Lanier University


Lanier University, named after poet Sidney Lanier, was a short-lived university in today's Morningside-Lenox Park neighborhood of Atlanta, Georgia.
Charles Lewis Fowler, a Baptist minister, founded Lanier in 1917. He hoped for financing from Coca-Cola magnate Asa Candler but instead got backing from the Georgia Baptist Association. Lanier was to be Georgia's first co-ed Baptist college.
Architect A. Ten Eyck Brown made architectural plans for the new campus in Morningside on a crescent-shaped strip of land. At the head of this strip, at University Drive and Spring Valley Lane, would stand a replica of the Custis-Lee Mansion in Arlington, Virginia. This was built and named Arlington Hall.
The University Park subdivision was developed around the university in 1921, and University Drive is also a reminder of that time.
Financial problems plagued the school; in 1921 the property was sold to the Ku Klux Klan, which owned it for a year, with Nathan Bedford Forrest II as Secretary and Business Manager. The university failed within a year, closing on September 1, 1922. It was sold that October.

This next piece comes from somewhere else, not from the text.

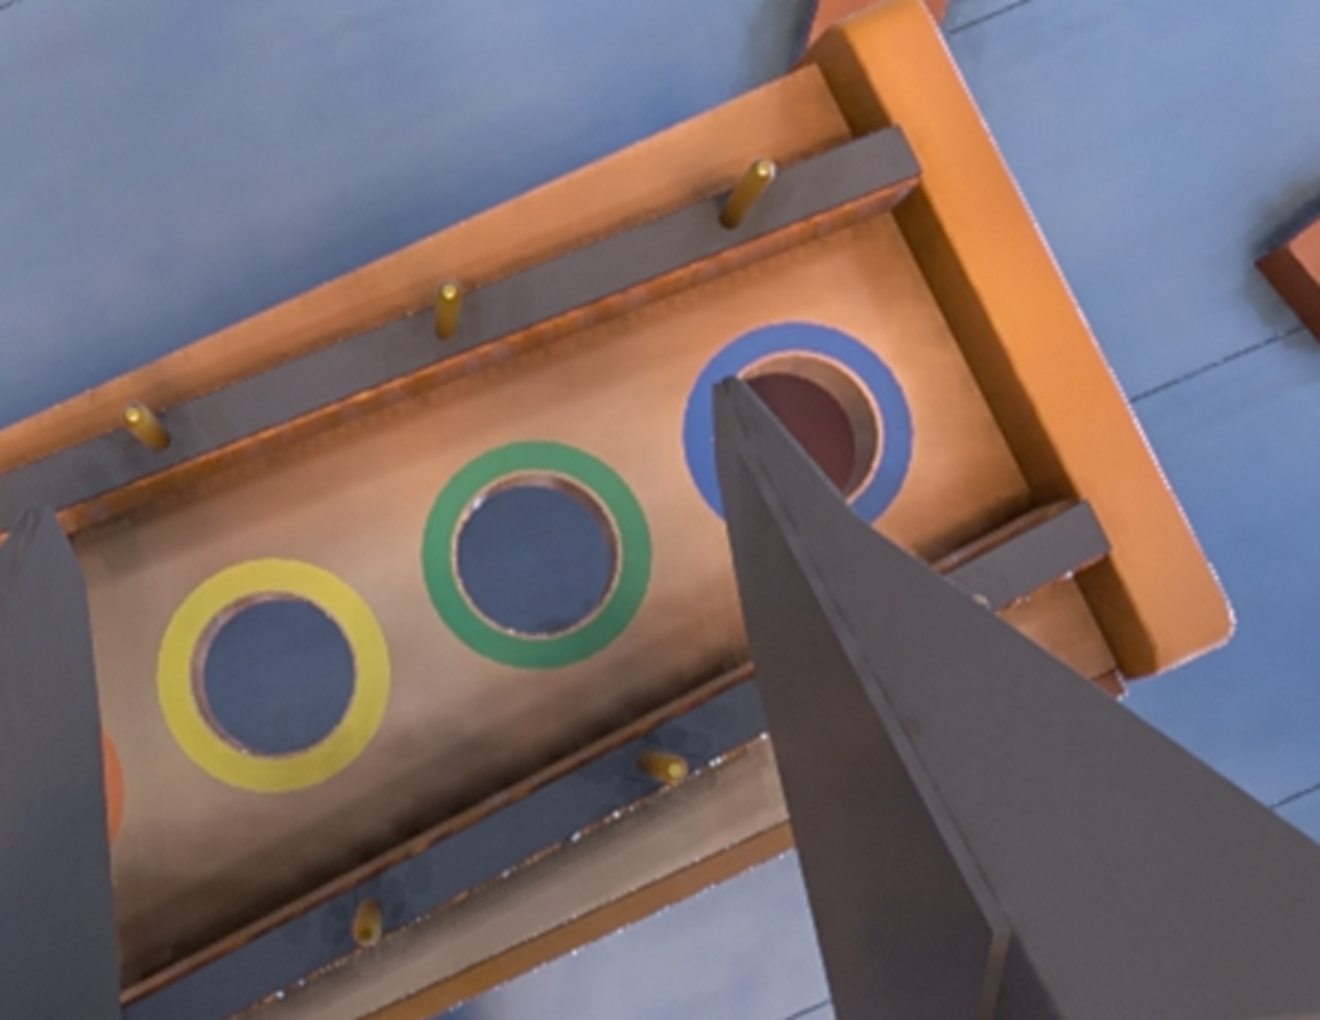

The property became a synagogue. In 1949 Congregation Shearith Israel, then in Summerhill, bought the property from the estate of Walter E. King. During this time Summerhill was deteriorating due to the construction of the Downtown Connector freeway, and many Jews were moving from there to Morningside, where many would later join to fight the construction of the I-485 freeway through Morningside.
Since 2009, Arlington Hall has been occupied by the Canterbury School, while the synagogue remains in buildings behind it to the east.